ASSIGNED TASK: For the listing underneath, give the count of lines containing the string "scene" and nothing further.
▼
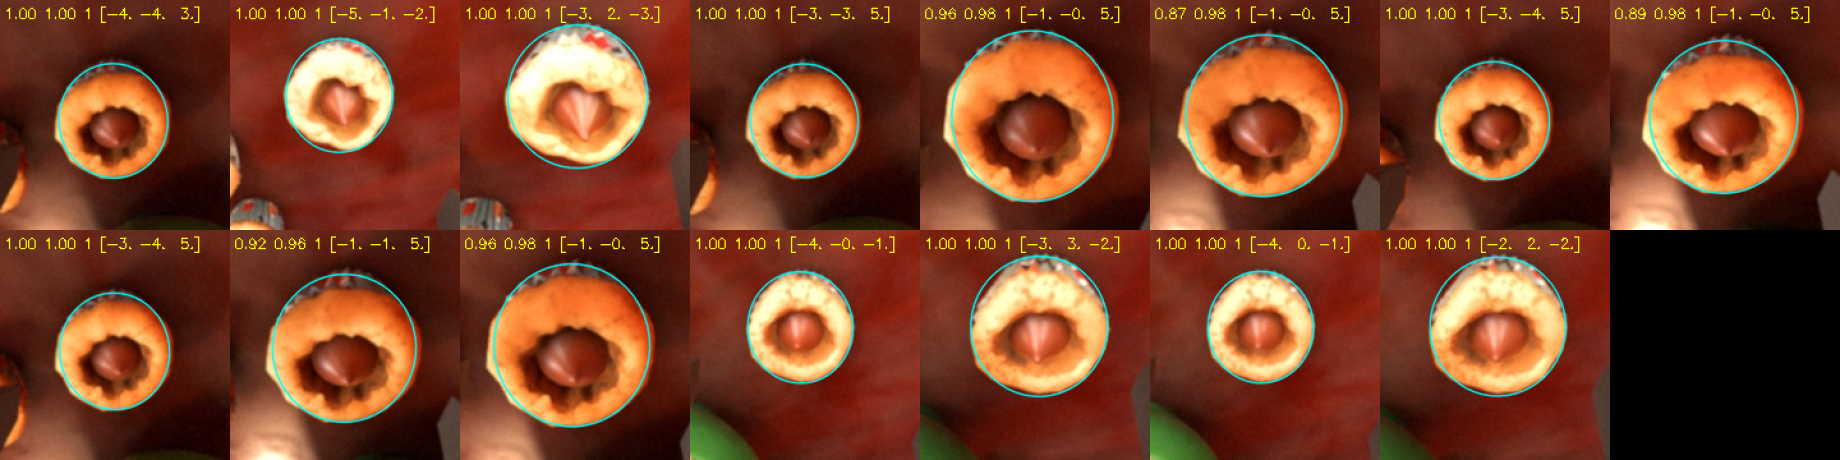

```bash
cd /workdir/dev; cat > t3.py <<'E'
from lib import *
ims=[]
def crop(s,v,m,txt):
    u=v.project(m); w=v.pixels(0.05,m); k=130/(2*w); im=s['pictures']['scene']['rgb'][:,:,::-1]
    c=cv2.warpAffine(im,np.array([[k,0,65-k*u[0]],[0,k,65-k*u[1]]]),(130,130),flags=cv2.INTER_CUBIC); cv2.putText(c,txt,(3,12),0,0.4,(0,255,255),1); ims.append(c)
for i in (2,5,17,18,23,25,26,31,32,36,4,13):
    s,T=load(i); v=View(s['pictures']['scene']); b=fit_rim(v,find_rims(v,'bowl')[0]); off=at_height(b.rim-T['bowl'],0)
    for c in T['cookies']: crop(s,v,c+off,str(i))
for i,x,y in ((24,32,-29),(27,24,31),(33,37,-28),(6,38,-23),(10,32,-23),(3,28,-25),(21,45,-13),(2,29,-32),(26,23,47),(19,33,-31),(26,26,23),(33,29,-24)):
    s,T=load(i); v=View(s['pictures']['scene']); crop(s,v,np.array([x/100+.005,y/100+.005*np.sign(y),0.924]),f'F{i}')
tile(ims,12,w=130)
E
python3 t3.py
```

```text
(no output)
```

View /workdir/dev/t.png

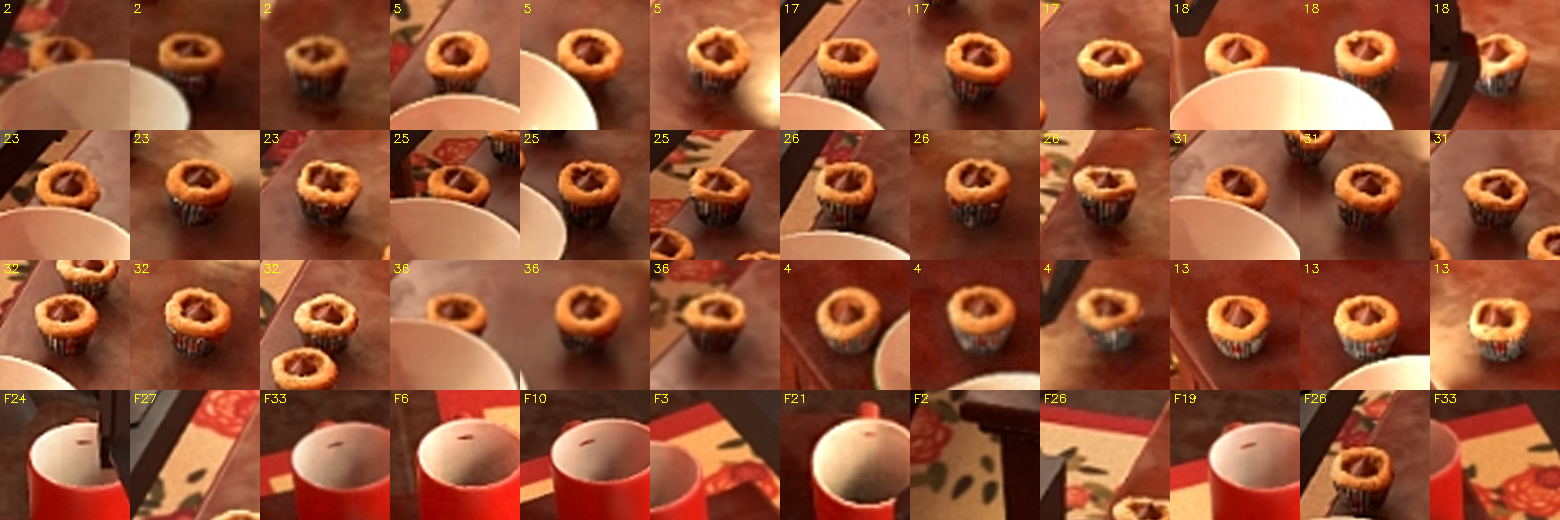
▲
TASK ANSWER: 3